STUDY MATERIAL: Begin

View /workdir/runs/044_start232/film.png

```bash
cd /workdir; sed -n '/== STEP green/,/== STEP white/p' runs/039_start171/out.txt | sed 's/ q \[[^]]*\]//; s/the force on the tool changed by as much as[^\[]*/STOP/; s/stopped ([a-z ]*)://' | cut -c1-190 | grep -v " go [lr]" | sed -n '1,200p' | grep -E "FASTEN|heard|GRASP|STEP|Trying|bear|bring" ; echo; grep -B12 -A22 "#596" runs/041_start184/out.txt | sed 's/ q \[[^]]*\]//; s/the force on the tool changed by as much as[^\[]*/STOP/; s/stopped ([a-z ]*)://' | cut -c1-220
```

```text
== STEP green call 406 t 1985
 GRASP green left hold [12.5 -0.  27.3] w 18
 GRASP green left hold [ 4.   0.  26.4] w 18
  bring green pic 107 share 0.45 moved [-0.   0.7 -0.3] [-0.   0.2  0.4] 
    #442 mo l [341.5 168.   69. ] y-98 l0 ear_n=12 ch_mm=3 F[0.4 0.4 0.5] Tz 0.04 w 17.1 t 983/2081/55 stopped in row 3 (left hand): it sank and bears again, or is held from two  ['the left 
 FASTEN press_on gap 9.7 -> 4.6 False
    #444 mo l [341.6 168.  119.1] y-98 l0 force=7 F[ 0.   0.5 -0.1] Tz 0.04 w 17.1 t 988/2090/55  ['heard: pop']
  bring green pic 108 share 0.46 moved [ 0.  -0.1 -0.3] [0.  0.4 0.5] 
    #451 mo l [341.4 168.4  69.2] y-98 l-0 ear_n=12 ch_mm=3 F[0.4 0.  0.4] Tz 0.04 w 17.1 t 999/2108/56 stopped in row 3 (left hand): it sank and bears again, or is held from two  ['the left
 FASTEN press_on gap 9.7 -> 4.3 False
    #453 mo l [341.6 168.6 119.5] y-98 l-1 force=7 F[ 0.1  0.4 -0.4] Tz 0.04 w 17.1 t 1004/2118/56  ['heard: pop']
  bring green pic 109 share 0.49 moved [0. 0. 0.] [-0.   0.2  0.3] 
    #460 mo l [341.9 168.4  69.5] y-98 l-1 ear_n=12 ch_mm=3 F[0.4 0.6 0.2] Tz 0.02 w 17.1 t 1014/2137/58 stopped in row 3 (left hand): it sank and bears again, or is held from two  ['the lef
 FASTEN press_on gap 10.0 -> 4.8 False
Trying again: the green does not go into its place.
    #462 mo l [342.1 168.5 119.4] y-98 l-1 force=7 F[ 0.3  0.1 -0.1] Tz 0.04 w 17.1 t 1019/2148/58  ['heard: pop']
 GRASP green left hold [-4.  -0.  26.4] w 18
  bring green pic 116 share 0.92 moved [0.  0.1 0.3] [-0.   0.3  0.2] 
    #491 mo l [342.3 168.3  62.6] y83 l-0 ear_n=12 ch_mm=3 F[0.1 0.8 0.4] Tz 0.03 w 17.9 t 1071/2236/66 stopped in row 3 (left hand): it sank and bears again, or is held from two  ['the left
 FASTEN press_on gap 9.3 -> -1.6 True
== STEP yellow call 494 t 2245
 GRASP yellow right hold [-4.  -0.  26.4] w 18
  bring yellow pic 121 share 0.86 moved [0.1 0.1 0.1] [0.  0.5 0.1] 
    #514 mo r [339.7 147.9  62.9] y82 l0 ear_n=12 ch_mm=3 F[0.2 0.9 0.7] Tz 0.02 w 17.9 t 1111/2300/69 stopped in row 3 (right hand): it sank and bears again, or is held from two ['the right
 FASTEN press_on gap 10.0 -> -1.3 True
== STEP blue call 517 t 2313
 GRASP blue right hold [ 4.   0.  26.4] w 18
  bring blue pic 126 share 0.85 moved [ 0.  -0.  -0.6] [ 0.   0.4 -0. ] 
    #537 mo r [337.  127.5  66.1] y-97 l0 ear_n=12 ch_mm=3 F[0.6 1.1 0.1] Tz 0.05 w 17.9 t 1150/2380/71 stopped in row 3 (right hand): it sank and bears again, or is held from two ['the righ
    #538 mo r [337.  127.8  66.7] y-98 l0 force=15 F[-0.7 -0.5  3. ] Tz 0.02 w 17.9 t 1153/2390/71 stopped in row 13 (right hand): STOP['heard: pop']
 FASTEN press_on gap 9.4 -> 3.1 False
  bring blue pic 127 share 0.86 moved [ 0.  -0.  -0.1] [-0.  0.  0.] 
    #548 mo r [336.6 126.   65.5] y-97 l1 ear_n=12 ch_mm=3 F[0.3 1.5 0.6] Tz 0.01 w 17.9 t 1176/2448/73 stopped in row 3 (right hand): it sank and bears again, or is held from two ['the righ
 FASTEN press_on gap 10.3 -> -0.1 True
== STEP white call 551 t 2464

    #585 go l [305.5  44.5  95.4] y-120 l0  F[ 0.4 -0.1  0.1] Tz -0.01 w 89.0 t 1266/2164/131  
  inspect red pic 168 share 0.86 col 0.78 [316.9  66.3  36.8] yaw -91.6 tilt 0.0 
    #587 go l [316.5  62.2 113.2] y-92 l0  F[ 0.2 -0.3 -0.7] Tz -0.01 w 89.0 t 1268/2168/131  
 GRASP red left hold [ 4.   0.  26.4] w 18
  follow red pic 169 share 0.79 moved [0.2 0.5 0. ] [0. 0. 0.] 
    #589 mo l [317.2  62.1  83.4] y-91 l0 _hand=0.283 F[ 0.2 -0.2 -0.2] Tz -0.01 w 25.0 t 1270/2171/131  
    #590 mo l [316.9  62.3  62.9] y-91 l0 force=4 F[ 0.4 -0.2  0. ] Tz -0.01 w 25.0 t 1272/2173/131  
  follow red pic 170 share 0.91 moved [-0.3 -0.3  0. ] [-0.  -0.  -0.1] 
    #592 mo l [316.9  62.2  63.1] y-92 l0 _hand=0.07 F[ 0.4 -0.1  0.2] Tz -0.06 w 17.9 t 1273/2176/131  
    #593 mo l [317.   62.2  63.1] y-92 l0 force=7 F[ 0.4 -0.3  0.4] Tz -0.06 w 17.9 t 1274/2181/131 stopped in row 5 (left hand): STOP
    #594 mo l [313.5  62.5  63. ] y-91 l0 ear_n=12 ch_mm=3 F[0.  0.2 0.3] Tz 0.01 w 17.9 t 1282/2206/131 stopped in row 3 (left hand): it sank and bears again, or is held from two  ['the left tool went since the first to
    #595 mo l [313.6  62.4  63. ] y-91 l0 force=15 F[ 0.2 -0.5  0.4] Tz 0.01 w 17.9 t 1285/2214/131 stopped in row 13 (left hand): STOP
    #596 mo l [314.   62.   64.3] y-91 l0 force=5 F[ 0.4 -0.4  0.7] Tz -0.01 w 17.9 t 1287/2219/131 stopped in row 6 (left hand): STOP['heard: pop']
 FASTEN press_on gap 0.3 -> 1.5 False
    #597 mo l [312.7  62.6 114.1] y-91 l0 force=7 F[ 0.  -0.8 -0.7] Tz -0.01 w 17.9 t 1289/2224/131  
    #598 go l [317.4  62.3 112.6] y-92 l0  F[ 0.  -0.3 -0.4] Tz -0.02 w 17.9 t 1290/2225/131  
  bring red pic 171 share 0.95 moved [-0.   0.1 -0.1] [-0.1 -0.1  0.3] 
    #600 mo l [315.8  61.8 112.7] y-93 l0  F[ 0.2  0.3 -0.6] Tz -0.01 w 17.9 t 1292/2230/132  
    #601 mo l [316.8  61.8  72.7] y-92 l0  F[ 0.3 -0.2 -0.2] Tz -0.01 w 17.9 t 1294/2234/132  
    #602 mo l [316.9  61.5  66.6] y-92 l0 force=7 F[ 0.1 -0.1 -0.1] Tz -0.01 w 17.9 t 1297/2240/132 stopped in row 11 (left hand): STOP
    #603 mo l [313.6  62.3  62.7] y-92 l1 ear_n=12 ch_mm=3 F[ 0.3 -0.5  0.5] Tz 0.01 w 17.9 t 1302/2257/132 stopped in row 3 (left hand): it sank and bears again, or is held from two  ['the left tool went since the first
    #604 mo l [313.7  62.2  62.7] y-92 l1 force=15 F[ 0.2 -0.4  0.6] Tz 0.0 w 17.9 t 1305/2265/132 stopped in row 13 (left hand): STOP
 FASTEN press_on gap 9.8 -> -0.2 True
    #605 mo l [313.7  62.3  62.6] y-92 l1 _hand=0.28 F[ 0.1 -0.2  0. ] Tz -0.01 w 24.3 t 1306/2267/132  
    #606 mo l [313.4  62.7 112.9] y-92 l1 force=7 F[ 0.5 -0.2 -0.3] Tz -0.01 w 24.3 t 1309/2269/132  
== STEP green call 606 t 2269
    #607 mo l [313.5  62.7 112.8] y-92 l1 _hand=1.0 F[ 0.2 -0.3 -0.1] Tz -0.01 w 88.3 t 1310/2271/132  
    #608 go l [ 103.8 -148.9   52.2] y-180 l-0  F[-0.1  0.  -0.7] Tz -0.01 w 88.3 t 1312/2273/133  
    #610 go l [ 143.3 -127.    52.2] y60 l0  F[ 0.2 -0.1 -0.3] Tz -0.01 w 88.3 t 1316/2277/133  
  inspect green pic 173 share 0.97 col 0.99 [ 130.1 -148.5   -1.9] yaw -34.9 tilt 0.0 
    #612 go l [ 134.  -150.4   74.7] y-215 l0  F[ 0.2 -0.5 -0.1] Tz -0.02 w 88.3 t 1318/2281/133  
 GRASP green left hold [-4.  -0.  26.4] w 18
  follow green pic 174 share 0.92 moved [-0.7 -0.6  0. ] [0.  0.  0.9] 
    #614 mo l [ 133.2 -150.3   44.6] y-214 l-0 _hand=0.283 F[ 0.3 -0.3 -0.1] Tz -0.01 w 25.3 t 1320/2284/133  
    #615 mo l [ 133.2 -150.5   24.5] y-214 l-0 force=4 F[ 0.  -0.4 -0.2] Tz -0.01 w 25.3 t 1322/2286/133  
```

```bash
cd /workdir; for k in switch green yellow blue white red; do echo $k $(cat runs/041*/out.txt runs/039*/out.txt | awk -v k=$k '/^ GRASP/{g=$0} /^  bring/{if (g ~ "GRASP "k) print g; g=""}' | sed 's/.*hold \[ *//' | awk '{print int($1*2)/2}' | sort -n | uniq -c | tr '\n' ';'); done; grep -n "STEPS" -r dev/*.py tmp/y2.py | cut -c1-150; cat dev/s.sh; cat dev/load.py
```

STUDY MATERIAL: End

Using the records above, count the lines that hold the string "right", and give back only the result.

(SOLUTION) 6